Beberapa cara untuk mengatasi CVS ini berdasarkan referensi yang kubaca antara lain:
- Memperbaiki posisi saat menggunakan gadget. Dalam hal ini, si K perlu diajari untuk menggunakan gadget dengan posisi gadget yang baik
- Menggunakan peredup layar jika layar terlalu terang
- Menggunakan pelembab untuk mata jika mata kering. Menggunakan irisan mentimun yang diletakkan di pelupuk mata bisa membantu menyegarkan mata
- Setiap 20 menit menggunakan gadget perlu istirahatkan mata dengan cara melihat objek dengan jarak 20 feet selama 20 detik. Rumusnya adalah: 20 – 20 – 20
- Pencahayaan ruangan harus seimbang dengan cahaya layar monitor. Tidak boleh terlalu gelap atau terang
kejadian ini adalah drama yang luar biasa bagiku. Setiap si K mengalami gangguan-gangguan fisik ringan, aku selalu berpikir keras mengenai penyebabnya.
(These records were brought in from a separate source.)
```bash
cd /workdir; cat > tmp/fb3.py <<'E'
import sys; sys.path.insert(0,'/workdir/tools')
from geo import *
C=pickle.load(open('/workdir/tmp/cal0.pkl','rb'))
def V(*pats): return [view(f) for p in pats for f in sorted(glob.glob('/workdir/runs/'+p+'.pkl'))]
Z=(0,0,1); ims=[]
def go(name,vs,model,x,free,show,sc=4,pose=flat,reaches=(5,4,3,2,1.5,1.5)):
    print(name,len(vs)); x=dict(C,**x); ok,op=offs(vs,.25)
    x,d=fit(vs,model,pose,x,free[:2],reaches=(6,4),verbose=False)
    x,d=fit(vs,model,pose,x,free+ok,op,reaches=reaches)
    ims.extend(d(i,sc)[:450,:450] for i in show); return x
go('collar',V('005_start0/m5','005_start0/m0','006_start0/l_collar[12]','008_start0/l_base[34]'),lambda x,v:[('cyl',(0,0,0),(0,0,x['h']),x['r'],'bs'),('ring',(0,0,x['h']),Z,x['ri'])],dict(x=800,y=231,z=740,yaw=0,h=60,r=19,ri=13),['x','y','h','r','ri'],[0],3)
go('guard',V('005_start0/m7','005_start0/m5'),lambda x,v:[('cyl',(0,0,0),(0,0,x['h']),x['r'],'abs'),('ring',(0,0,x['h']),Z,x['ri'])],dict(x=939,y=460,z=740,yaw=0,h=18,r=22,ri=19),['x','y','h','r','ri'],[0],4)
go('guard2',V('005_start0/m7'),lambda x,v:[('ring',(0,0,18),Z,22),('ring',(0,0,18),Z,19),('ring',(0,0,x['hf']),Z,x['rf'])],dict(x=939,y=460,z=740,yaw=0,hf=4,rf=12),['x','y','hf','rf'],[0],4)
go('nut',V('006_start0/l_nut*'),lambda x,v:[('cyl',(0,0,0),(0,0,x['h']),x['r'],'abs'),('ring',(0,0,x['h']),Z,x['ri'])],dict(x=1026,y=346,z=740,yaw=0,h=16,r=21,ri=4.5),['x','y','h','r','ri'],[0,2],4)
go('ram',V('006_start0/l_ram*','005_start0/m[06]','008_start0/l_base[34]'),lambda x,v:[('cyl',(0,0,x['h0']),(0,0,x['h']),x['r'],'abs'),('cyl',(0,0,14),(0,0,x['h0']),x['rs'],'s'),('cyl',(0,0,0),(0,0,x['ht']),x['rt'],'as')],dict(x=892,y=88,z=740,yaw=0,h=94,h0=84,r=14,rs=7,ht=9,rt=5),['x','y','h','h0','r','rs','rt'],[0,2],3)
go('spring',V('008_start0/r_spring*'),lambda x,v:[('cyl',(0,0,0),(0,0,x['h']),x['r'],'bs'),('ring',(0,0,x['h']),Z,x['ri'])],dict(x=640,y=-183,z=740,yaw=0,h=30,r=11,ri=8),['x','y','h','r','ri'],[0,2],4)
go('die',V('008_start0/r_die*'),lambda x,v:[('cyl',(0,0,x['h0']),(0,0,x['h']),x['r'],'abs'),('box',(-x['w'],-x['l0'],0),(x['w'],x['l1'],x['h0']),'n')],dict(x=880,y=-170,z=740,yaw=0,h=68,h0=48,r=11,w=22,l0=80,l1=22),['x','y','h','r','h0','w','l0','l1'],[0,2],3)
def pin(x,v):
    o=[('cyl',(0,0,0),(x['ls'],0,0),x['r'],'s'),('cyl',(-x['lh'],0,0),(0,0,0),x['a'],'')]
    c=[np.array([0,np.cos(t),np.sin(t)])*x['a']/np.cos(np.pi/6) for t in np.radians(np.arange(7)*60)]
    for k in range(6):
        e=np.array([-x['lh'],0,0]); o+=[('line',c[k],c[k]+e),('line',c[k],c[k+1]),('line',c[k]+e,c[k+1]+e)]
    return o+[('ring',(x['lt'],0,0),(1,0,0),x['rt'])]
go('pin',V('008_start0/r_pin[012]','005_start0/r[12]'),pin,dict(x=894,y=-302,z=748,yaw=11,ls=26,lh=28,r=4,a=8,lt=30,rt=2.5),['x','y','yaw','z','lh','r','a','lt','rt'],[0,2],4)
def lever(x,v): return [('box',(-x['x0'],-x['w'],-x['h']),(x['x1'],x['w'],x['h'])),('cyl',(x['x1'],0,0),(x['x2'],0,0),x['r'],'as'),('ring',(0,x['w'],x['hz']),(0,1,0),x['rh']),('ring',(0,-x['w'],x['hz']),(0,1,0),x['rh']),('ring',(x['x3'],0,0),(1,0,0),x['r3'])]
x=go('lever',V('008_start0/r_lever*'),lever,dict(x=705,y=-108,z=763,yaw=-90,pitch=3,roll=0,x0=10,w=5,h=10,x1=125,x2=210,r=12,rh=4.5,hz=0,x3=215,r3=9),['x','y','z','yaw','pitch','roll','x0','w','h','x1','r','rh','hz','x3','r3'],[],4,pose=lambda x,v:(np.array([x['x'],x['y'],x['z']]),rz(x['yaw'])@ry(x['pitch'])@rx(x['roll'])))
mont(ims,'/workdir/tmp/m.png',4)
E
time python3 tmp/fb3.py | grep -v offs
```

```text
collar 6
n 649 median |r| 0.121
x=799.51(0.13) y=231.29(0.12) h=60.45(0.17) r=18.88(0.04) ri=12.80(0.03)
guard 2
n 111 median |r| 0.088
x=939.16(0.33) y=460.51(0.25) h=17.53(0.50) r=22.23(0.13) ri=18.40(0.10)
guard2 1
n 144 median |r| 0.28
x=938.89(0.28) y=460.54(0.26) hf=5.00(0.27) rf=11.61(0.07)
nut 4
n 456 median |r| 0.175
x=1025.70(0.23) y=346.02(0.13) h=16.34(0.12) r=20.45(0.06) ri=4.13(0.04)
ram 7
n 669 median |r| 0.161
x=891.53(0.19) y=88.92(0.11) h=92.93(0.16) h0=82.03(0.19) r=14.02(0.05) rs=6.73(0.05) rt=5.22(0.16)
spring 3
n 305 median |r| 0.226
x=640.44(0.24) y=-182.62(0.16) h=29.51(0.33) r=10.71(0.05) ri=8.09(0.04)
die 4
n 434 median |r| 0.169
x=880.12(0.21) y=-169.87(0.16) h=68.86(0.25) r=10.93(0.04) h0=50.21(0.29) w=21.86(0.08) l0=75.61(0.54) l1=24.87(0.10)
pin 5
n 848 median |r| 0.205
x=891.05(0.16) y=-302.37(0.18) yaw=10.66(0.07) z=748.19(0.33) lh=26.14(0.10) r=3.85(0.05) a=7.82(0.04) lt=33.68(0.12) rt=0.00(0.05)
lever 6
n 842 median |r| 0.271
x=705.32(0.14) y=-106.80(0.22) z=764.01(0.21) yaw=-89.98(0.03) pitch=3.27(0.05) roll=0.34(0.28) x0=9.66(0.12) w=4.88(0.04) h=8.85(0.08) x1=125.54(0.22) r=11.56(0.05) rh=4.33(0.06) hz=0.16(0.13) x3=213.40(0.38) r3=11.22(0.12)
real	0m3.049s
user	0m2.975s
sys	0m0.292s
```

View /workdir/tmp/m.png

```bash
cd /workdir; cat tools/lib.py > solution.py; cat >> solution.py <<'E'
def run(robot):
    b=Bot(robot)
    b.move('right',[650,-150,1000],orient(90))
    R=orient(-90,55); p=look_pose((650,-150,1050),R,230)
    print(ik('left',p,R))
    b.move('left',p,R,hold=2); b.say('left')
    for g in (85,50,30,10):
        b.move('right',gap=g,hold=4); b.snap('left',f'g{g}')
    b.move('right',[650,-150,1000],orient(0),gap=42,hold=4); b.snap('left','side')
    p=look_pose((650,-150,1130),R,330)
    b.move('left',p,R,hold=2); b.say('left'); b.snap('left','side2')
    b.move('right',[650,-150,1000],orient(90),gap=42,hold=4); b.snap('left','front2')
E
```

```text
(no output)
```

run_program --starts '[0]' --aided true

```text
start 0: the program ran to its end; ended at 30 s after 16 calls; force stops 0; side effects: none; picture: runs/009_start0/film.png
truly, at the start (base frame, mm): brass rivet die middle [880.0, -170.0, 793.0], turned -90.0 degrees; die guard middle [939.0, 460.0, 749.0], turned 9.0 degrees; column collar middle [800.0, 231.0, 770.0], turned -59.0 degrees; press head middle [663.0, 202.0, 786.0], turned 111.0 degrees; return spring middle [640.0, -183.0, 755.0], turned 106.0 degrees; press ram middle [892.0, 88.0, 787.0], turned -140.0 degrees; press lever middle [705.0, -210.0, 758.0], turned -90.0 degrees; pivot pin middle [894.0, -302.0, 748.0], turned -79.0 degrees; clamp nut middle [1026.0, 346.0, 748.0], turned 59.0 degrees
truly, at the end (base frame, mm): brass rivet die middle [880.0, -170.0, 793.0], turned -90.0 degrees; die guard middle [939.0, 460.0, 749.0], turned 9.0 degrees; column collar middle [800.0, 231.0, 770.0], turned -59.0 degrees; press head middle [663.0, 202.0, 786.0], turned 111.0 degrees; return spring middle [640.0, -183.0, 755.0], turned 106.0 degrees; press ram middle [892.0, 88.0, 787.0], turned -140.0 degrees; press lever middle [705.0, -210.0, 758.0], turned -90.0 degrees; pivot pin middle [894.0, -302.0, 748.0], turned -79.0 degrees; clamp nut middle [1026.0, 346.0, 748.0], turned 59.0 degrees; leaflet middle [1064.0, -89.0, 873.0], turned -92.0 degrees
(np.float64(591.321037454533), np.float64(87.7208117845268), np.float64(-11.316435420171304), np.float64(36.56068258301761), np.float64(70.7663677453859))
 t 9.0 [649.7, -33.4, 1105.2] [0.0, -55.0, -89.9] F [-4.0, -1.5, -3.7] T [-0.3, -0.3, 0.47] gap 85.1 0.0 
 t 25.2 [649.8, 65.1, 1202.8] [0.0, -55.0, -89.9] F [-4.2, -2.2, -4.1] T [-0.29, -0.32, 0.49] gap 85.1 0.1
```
Tidak langsung mencari apa obatnya. Hal ini kulakukan untuk memutus penyebab tersebut agar apa yang dialaminya tidak semakin parah. Kalaupun penyebab itu sudah demikian besar pengaruhnya bagi kesehatan maka aku akan membawanya ke dokter. Sebaliknya jika gangguan itu masih bisa kutangani sendiri maka ia akan kuberikan treatmen sendiri. VCS ini kuanggap drama karena aku sampai membutuhkan waktu 2 (dua) minggu untuk mengetahuinya.
Berdasarkan referensi yang kubaca, VCS ini lebih banyak menyerang orang yang suka mabok perjalanan. Penyebab mabok perjalanan adalah efek visual gerakan objek di sekitar kendaraan yang melaju sedangkan pengguna gadget mengalami VCS karena efek gerak visual pada gadget tersebut.